Timeline of a horrendous hangover
Big night out? Comic Stephen Bailey feels your pain...
Wake up and freak out. What's that under the duvet next to you? Phew - it's just last night's McDonald's.
Discover you didn't get in 'til 3.56am when you see the time on the "Amm himj ssdfe" text to your friends.
Your mouth still tastes like Jäger Bombs - must stay away from naked flames. Water required: position yourself by the tap for the next 30 minutes.
Try - and fail - to piece together the night's movements by deciphering the smeared stamps on your hand.
Discover 'Fit Brian' in your contacts. Who is Fit Brian? And why were you ringing him at 3am?
Find the strength to turn on your iPad. Netflix was made for hangovers.
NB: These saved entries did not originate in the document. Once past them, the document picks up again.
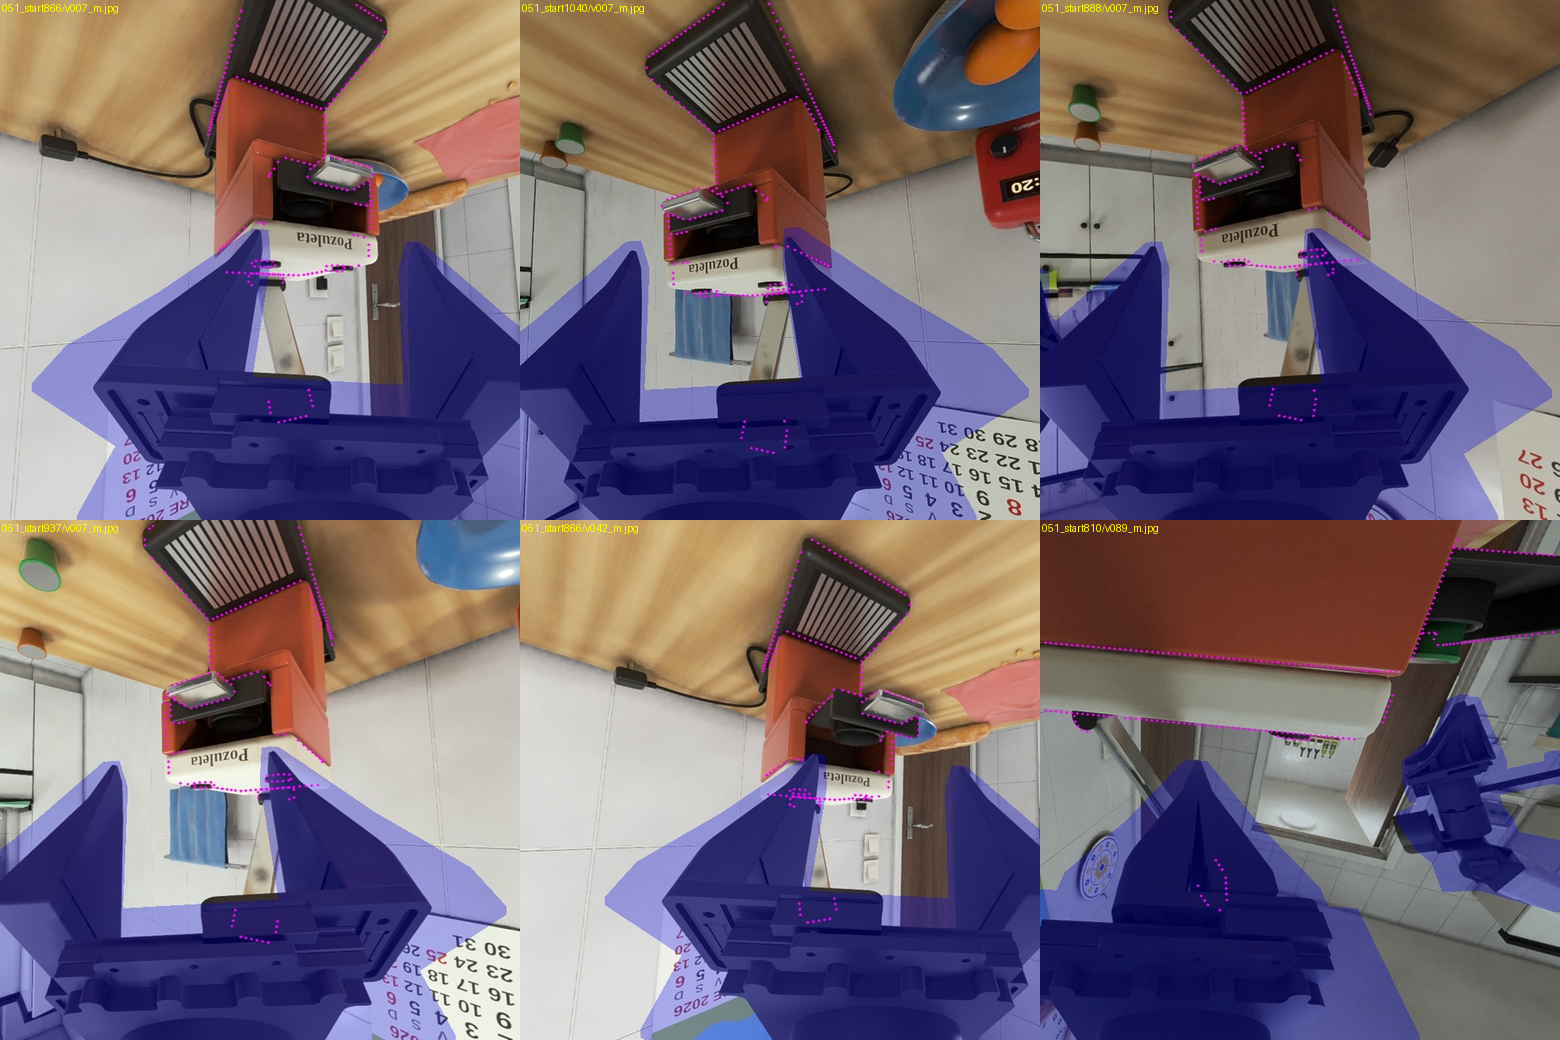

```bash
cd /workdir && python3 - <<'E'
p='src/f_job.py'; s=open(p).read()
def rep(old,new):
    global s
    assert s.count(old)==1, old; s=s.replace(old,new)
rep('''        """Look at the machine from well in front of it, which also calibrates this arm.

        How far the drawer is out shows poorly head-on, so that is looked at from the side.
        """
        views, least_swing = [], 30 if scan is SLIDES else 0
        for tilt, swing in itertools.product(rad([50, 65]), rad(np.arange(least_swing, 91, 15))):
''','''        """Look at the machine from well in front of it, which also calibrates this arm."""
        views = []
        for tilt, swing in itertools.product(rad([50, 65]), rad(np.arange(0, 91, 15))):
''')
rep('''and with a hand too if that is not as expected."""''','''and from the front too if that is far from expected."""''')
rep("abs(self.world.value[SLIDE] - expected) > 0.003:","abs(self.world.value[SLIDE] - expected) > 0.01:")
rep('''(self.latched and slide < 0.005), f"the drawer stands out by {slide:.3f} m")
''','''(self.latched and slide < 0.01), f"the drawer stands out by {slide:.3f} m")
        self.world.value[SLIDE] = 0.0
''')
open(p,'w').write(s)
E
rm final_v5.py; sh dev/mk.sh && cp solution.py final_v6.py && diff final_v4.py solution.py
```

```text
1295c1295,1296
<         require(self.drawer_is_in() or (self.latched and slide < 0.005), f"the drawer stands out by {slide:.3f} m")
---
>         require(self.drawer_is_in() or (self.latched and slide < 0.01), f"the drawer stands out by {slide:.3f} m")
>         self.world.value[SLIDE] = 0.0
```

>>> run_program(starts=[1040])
Watch season one of Pretty Little Liars without moving.
Feel a wave of selfie shame as friends start tagging you on Facebook/Instagram. Why did you do the duck face? WHY?
Check your bank account and realise you spent the deposit for your house on shots.
Make a confused Just Eat order: sweet and sour chicken balls, cheesy garlic bread and a samosa.
Get a text saying, "OMG is this you?!!" with a video of your Single Ladies dance. Pray it doesn't go viral.
Takeaway regret: curl up in a self-pity ball and whimper, "I'm dying."
You're wide awake, but your stomach doesn't feel like a washing machine any more - and the sweats have gone. Hallelujah!